Syed Munib, Asif Malik.
Outcome of CAPD Tenckhoff catheter-a single center experience.
Rawal Med J Jan ;36(2):124-8.

Objective: To study outcomes, complications and survival of straight Tenckhoff catheter after implantation during continous ambulatory peritoneal dialysis (CAPD). Patients and Methods: A retrospective analysis of 22 end stage renal disease (ESRD) patients who opted for CAPD at DHQ Teaching Hospital, Dera Ismail Khan from October 2004 to October 2005 was performed. Straight Tenckhoff catheters were inserted by open surgical method. Catheter-related complications such as dialysate leakage, drainage failure, malposition, infectious complications, and catheter loss were observed over a one year period.

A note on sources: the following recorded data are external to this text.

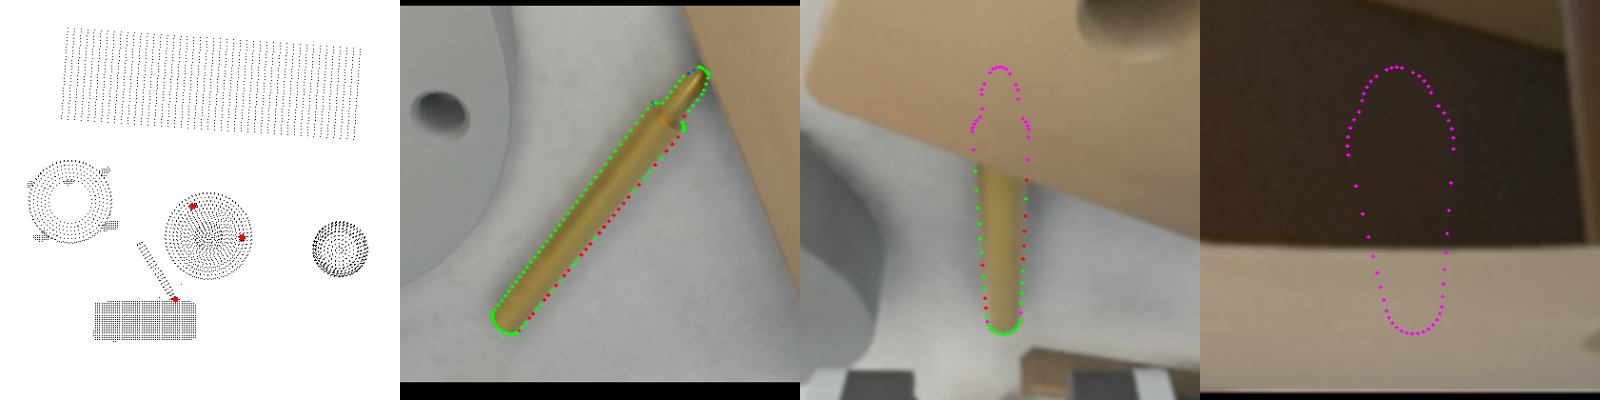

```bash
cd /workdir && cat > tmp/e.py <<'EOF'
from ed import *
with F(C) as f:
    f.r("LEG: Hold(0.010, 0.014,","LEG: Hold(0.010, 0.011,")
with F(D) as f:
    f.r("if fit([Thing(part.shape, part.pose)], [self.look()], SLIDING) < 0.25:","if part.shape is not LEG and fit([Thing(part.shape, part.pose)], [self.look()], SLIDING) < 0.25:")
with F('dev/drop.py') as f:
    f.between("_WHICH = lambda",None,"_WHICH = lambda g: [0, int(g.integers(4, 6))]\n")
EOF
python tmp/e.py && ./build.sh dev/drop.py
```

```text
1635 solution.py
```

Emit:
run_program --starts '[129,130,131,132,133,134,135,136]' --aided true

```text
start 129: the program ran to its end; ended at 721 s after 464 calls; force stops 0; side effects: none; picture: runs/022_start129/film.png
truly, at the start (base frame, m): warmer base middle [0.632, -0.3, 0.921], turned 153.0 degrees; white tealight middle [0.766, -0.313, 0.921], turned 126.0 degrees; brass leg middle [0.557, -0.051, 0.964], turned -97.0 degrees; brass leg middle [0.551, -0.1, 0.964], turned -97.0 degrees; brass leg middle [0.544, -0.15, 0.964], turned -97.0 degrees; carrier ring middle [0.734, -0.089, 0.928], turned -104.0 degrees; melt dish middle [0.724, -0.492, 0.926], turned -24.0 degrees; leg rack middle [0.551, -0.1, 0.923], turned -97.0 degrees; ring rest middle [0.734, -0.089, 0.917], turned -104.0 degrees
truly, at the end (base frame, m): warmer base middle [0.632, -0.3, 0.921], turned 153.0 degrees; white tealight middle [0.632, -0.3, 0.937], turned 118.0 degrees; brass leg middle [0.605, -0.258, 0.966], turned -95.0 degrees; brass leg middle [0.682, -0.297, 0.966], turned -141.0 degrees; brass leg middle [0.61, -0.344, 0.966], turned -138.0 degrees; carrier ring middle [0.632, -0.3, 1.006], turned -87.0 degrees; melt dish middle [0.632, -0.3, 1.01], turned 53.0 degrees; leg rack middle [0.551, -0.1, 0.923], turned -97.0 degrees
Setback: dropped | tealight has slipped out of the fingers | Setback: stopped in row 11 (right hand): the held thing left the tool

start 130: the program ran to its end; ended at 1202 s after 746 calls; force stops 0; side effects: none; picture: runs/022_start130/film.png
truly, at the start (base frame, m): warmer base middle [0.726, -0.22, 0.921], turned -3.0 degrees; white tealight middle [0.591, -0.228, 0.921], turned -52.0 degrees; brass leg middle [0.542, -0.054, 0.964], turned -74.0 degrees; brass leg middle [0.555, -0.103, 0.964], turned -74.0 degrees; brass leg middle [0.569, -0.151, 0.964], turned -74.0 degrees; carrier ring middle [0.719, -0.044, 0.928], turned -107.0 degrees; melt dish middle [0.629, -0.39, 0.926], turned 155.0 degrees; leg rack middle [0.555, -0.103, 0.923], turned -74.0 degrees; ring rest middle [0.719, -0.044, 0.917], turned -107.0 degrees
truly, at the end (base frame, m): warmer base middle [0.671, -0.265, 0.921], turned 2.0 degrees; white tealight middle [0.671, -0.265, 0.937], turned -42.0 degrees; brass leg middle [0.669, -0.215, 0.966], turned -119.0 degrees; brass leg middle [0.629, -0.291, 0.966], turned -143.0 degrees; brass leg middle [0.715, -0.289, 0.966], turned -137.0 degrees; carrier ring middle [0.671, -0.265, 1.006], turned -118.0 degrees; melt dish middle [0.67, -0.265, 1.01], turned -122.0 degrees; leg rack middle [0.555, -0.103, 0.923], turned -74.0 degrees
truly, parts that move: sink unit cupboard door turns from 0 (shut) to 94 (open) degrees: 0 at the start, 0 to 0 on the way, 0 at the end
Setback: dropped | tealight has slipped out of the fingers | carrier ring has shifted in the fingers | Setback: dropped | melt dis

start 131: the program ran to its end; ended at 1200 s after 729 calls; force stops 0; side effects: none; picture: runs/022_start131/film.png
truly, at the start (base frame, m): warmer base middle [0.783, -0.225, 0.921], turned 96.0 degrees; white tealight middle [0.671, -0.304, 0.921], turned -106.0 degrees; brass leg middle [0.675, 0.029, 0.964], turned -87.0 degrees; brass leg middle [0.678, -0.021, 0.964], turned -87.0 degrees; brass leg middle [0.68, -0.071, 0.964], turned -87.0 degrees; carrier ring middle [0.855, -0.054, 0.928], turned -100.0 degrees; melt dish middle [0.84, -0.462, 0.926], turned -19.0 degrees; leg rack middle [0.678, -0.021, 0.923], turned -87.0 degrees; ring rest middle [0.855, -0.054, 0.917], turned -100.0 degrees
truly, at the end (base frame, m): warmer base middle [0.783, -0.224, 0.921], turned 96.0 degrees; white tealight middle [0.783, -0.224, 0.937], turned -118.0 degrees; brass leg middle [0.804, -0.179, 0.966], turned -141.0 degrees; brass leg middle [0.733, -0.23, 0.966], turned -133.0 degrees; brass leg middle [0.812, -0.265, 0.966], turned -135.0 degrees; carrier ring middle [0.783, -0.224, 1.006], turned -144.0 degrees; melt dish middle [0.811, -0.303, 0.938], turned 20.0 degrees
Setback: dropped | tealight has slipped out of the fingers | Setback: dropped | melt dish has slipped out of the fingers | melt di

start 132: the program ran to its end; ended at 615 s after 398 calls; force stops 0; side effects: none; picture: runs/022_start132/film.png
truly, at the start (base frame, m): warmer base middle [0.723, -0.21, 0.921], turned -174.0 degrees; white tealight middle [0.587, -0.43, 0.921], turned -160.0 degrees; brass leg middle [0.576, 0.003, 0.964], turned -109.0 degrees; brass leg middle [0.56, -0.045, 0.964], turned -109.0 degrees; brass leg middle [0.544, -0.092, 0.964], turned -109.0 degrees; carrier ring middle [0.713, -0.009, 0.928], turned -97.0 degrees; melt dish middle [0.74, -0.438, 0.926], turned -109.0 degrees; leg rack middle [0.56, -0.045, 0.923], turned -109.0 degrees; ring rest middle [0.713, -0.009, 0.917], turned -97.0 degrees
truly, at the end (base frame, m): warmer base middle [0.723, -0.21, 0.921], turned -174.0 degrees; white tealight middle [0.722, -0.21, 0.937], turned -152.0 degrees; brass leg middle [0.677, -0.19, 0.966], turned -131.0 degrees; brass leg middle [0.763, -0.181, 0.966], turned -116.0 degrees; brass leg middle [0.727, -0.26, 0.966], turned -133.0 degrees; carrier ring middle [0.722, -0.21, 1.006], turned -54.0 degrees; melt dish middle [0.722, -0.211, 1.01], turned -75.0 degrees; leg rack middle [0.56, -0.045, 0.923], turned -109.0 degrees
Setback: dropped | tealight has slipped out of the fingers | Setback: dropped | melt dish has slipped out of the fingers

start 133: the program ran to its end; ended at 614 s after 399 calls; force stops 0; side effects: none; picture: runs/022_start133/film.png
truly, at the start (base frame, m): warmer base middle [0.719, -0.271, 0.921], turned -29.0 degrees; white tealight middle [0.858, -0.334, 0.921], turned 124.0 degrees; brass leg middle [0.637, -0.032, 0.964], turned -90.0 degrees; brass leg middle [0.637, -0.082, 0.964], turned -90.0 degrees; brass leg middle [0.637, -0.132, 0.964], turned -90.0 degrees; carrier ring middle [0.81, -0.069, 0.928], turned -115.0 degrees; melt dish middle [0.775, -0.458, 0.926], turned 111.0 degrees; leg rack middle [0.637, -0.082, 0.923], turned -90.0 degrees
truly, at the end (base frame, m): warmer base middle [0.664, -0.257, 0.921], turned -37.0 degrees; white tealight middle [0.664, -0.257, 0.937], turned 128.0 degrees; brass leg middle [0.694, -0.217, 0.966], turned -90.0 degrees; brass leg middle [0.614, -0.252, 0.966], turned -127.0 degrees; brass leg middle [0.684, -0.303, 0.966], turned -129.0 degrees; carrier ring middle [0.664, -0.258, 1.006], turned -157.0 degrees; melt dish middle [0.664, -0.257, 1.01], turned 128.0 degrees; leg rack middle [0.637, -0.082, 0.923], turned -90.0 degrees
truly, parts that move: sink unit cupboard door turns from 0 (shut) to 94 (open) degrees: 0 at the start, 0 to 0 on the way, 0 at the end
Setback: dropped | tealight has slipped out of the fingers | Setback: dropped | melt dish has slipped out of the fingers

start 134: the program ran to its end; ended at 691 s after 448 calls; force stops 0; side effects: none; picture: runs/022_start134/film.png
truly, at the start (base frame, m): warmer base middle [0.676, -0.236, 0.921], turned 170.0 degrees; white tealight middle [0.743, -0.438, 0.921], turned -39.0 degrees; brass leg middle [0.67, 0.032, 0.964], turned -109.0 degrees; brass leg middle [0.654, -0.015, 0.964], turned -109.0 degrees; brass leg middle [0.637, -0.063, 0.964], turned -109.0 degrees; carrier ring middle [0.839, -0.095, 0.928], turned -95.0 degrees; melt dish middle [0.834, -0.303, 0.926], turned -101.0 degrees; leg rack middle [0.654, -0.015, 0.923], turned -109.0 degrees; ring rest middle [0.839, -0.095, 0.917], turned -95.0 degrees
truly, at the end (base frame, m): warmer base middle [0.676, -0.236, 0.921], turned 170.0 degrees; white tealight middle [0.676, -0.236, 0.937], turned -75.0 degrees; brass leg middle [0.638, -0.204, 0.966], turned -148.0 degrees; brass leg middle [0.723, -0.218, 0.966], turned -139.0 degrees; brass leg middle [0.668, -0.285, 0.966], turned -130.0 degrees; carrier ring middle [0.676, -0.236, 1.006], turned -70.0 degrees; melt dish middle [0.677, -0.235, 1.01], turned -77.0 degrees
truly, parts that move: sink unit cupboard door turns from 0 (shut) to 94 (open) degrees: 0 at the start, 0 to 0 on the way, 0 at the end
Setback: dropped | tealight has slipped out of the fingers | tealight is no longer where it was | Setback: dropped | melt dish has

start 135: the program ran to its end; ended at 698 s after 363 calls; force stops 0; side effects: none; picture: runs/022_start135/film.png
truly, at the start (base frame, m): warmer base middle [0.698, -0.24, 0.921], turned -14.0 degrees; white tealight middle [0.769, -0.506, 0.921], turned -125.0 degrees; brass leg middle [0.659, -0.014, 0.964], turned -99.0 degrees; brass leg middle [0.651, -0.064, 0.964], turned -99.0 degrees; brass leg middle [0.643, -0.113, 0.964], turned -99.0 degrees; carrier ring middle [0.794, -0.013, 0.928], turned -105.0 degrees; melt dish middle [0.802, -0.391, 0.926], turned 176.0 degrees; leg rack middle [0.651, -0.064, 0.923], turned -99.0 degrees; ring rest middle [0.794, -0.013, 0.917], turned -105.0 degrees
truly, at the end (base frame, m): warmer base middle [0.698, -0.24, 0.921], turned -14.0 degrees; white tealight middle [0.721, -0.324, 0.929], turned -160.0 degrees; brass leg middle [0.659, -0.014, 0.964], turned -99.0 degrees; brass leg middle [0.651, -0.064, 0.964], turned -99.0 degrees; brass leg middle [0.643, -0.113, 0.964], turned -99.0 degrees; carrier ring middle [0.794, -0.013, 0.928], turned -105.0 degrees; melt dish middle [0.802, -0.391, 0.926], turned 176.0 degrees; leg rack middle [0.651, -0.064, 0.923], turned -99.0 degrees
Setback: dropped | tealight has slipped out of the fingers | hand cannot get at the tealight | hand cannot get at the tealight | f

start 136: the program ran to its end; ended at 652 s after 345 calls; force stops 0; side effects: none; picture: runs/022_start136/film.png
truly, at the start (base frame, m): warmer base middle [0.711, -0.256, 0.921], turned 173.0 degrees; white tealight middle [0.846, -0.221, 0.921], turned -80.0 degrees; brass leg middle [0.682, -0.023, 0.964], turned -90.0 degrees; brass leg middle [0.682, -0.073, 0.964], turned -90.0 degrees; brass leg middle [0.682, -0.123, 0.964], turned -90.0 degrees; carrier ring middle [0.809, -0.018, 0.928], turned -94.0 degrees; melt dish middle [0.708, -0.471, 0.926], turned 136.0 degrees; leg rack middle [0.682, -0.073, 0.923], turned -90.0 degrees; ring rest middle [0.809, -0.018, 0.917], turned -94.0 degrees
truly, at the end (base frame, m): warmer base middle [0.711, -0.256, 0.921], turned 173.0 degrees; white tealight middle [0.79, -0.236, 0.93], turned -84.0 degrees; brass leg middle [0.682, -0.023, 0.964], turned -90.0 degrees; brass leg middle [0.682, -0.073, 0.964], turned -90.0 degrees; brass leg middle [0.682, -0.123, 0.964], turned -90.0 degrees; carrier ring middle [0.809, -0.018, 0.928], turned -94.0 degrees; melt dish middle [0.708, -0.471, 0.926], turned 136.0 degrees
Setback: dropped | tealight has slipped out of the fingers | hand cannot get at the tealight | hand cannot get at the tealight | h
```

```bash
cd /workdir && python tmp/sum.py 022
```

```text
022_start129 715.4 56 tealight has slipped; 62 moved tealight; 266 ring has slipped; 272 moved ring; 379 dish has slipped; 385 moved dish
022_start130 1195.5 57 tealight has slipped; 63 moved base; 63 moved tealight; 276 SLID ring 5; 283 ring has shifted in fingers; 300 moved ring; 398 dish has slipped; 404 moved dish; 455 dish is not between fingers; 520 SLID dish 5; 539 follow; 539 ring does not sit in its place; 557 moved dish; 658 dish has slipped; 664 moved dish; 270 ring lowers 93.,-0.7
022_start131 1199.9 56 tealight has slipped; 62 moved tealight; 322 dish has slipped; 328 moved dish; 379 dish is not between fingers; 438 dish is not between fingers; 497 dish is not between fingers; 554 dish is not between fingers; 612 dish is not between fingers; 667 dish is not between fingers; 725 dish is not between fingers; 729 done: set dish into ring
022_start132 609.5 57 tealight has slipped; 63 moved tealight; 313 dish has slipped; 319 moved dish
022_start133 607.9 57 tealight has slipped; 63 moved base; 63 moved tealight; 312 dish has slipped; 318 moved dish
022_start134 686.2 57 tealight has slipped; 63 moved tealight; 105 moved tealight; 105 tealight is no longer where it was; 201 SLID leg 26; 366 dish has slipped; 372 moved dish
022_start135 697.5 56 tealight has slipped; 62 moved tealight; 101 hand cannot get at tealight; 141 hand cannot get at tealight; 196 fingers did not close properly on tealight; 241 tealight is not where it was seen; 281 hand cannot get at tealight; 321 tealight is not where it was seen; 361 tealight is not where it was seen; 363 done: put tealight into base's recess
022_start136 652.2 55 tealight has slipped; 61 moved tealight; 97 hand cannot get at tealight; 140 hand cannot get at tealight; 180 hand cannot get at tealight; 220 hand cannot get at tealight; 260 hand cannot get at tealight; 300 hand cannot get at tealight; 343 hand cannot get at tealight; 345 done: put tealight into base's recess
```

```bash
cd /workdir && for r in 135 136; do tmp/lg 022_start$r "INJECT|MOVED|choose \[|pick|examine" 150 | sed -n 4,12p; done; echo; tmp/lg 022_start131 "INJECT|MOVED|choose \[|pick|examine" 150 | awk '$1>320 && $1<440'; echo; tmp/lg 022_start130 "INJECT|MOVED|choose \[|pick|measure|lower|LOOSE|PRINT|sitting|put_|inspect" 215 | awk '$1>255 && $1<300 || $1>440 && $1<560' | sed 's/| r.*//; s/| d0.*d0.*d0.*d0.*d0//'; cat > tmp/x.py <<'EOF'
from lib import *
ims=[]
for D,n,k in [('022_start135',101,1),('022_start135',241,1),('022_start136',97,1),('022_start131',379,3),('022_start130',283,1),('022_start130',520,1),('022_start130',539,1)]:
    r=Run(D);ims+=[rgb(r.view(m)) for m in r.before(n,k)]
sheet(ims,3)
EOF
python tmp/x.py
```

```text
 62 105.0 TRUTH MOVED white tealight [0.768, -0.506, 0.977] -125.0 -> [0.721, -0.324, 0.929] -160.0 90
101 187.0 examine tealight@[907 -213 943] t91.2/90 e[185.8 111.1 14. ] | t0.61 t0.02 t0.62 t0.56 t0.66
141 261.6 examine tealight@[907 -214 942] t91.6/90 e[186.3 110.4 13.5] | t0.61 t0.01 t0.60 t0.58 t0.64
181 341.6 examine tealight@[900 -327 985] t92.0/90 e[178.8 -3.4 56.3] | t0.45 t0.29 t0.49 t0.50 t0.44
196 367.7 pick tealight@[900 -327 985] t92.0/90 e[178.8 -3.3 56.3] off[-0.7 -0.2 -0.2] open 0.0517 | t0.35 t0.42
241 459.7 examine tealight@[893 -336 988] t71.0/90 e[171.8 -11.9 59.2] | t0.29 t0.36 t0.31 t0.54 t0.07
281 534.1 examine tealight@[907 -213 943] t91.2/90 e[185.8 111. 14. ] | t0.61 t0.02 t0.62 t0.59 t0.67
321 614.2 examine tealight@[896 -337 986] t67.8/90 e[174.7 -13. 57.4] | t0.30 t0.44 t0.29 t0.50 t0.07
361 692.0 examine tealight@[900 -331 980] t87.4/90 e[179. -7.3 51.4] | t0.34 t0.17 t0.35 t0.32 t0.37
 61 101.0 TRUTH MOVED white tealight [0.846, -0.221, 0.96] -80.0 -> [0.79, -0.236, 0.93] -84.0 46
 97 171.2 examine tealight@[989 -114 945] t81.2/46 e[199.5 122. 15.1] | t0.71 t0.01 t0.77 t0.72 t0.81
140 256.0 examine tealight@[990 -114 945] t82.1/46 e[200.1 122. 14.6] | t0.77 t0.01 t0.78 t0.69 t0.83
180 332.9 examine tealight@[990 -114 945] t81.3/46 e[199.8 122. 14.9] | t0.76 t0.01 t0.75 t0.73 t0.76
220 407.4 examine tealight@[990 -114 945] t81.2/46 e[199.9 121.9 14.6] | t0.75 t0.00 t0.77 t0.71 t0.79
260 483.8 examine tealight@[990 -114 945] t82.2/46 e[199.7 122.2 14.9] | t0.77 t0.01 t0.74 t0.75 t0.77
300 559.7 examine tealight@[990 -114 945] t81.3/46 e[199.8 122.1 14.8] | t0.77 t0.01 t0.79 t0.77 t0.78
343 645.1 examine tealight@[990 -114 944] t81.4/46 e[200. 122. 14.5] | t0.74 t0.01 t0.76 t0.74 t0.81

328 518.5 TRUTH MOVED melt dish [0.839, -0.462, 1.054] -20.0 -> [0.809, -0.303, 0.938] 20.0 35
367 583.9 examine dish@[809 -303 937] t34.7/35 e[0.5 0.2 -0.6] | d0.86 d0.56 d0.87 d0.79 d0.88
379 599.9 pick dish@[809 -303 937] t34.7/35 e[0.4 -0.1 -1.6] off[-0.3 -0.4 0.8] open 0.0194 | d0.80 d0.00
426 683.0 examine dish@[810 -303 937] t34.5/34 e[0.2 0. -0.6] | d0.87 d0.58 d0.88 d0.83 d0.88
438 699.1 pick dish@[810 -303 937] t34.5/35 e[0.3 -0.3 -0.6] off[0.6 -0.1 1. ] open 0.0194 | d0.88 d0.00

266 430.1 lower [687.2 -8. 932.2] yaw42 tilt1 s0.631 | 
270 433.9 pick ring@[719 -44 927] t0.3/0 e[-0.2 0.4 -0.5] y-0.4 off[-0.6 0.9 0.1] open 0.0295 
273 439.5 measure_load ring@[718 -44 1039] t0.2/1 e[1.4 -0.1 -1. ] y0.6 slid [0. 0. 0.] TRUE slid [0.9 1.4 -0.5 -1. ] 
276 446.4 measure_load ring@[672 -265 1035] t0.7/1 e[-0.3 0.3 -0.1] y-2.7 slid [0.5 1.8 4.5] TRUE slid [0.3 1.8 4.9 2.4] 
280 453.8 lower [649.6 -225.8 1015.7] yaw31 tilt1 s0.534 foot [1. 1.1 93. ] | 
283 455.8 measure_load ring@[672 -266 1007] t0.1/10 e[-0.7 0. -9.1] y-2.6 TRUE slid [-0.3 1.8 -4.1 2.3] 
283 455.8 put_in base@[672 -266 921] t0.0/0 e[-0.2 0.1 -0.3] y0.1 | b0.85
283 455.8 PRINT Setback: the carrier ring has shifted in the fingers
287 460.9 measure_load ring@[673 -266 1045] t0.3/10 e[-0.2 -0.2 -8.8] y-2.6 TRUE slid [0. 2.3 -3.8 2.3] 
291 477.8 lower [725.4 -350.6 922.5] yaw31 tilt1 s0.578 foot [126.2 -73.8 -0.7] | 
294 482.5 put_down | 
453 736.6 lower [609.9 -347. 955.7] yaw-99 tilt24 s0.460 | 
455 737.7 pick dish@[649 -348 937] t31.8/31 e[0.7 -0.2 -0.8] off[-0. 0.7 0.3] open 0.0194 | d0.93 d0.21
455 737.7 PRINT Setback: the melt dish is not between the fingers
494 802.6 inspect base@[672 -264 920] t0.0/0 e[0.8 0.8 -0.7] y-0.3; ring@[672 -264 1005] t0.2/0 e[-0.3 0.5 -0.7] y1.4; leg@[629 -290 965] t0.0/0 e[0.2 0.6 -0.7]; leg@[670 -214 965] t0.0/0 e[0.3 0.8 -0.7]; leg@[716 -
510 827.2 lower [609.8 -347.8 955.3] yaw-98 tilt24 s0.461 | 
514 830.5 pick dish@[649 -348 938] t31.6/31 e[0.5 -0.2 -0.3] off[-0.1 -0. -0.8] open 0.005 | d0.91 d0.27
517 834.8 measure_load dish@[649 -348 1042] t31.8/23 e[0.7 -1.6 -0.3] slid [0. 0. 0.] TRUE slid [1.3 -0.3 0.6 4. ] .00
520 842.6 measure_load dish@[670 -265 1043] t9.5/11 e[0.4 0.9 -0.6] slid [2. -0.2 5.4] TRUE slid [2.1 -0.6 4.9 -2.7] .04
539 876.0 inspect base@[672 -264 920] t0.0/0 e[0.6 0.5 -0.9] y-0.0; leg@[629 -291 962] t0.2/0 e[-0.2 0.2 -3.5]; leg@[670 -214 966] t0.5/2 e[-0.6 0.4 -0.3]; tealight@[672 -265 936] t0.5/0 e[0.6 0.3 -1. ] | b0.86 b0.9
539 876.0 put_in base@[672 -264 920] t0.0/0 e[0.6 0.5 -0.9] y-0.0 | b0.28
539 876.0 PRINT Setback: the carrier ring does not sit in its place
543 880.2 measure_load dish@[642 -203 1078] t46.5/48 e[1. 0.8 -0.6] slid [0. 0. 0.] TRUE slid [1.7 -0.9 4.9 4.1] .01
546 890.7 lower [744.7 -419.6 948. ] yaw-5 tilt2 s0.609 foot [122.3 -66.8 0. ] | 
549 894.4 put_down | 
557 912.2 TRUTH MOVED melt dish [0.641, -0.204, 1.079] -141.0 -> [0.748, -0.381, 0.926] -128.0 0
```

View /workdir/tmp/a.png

Results: Mean age was 47.5 years (15 years to 80 years). Out of 22 patients, 16 were male and 6 were female. 16 patients took CAPD as their first modality of dialysis while 6 patients choose it as a second modality after being on hemodialysis for some months. The etiologies of ESRD were chronic glomerulonephritis 8 (36.36%), hypertension 6 (27.27%), diabetes mellitus 5 (22.72%), calculus disease 1 (4. 55%), idiopathic 1 (4.55%) and adult polycystic kidney disease in 1 (4.55 %) patient. After straight Tenckhoff catheter implantation, pericatheter dialysate leaks were noted only in one patient, which spontaneously stopped within 2 weeks. Five patients had Tunnel or exit-site infection, 3 had catheter malposition, outflow failure and abdominal discomfort and 3 episodes of peritonitis occurred. In two patients Tenckhoff catheter had to be removed due to peritonitis within 3 months of insertion. Three patients, age 70 years, died of cardiovascular events and one, age 75 years, died of carcinoma urinary bladder within 3 months of insertion. Four patients were switched to hemodialysis due to non-affordabilty of daily cost of CAPD. The duration of hospitalization from the day of catheter insertion to discharge was 10-14 days. The actual one-year catheter survival was 63.63%. Conclusions: The surgical insertion of Tenckhoff catheter for CAPD had got both early and late complications. Early complications are more common in elderly diabetics and those with infections. Good glycemic control, treatment and prophylaxis of infection prior insertion of catheter may minimize these complications. Proper training of patients and nursing staff can be helpful in preventing late complications. One-year Tenckhoff catheter survival and removal rate was 63.63% and 9% respectively.